In this talk, I will introduce some of the better-known temporal logics that aim to formalize different concepts of time and briefly explain the different properties that make them good candidates for use in different computer-based environments. After that, I will focus on a logic I have been working on during my PhD known as Mission-time (Linear) Temporal Logic (MLTL), which is a logic that reasons about finite and discrete timelines (called traces) where finite intervals bound the temporal operators.
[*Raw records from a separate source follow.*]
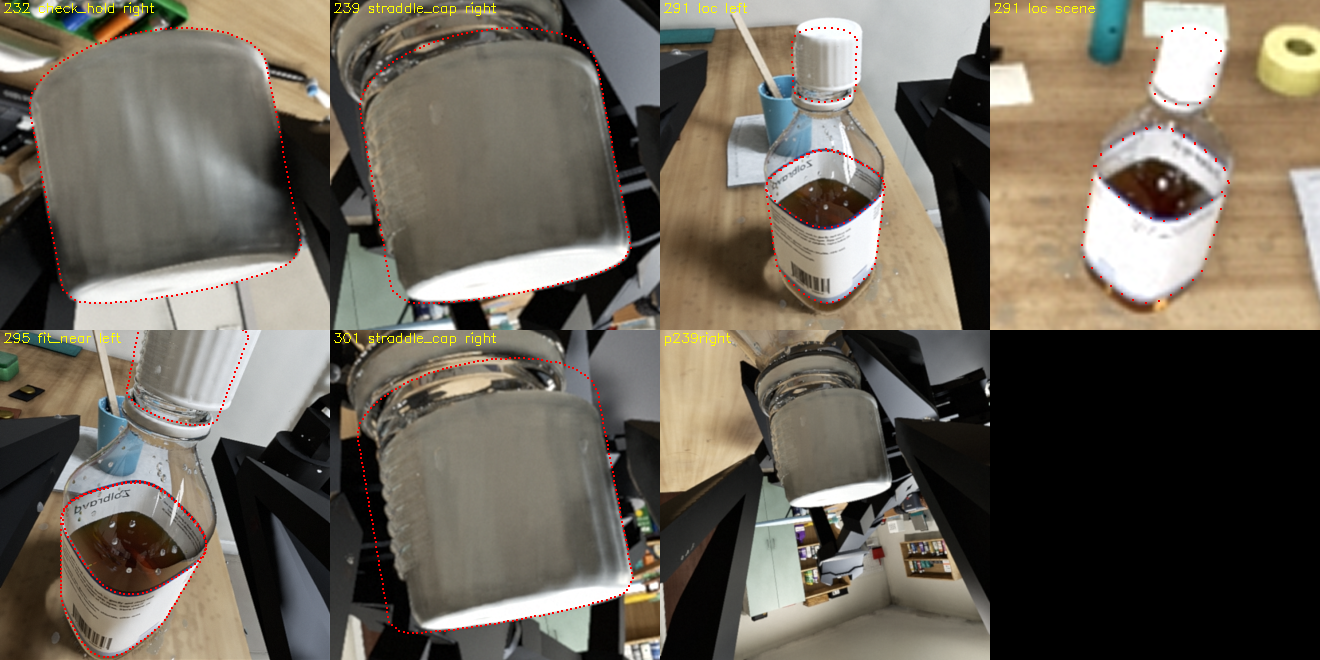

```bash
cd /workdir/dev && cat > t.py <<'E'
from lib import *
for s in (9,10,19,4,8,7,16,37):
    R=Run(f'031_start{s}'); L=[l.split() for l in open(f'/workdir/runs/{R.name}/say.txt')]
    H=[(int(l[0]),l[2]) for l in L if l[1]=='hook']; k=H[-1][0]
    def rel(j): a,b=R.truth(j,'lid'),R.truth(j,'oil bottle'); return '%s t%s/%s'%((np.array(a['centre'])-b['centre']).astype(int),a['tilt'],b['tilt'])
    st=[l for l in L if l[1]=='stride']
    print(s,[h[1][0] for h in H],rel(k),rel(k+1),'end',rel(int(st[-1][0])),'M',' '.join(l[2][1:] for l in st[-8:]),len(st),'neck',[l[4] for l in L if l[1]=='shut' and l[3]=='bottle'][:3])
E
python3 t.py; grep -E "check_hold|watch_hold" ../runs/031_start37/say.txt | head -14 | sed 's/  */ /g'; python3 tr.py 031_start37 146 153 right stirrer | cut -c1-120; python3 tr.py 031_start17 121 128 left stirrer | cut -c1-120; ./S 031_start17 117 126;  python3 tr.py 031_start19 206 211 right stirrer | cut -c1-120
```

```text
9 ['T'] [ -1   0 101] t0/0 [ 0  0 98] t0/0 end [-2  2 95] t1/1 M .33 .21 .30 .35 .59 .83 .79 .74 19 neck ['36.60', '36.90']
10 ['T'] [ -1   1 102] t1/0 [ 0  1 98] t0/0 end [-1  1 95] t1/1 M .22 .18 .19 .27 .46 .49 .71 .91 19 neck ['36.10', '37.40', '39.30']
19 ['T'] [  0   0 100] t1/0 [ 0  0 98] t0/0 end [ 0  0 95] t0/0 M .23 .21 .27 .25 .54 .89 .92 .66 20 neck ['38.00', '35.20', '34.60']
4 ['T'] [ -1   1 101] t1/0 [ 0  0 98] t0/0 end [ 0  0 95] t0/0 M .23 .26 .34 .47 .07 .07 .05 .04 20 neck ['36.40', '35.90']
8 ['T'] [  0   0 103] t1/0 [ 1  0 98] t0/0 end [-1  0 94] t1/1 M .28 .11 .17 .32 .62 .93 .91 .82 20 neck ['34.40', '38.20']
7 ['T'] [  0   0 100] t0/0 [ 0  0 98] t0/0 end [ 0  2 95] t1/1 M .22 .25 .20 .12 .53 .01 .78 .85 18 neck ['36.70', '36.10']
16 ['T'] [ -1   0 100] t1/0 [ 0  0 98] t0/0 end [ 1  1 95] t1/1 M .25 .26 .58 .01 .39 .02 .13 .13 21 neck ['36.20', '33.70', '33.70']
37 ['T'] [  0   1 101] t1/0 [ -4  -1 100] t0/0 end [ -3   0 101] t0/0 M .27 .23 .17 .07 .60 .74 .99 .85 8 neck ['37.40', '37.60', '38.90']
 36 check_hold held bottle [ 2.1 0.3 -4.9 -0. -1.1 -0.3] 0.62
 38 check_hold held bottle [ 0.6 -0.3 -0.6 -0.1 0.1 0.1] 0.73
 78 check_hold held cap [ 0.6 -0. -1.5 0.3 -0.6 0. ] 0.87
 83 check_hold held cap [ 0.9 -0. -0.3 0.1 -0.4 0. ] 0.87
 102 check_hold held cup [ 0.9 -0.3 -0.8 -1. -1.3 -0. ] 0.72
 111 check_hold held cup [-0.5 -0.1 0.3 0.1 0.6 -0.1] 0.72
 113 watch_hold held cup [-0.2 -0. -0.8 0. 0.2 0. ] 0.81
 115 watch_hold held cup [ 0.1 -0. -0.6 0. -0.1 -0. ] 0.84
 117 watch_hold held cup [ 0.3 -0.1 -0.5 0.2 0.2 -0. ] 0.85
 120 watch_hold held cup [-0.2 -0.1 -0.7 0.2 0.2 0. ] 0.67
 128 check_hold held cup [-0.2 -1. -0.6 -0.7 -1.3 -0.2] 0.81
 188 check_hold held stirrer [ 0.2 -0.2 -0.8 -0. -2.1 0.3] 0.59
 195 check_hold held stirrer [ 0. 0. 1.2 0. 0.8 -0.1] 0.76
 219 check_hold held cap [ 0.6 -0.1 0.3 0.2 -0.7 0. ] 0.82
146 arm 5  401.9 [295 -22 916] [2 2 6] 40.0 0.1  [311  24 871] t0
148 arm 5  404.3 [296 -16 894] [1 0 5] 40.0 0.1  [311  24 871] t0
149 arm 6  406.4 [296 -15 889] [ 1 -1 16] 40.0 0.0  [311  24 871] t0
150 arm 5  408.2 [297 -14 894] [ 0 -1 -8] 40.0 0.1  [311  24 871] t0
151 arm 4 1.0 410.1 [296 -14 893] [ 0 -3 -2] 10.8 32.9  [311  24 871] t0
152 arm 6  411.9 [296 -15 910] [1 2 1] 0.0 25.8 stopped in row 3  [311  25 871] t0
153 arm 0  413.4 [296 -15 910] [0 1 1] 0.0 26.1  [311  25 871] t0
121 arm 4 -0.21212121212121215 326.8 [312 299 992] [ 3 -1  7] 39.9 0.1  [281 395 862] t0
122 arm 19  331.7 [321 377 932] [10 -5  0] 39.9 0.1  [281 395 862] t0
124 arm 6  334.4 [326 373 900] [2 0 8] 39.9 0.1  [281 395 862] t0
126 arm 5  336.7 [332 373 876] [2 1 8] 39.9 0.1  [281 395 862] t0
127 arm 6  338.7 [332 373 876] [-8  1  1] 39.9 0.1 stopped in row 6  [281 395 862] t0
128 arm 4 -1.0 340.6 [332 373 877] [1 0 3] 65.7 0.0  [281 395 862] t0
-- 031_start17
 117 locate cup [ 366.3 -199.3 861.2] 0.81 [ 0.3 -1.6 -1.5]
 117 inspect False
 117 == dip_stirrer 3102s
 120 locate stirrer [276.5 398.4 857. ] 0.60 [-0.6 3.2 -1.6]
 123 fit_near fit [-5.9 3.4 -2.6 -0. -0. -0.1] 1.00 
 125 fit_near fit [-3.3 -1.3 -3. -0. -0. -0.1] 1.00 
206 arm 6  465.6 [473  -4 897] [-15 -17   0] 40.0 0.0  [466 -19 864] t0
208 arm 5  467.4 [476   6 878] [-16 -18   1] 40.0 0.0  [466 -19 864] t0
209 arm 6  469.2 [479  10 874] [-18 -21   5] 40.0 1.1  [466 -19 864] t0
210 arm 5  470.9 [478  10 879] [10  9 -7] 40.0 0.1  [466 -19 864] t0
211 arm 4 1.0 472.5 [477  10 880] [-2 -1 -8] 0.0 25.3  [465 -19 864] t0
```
Although MLTL is only as expressive as classical propositional logic, it has been capturing the attention of multiple research groups in recent years, and its succinctness has shown to become a challenge for engineers easily when trying to validate the formulas they believe are capturing the desired behaviors. For that, at the Laboratory for Temporal Logic at ISU, we have been developing algorithms that allow us to take an MLTL formula and produce a visual representation for the traces that satisfy the formula.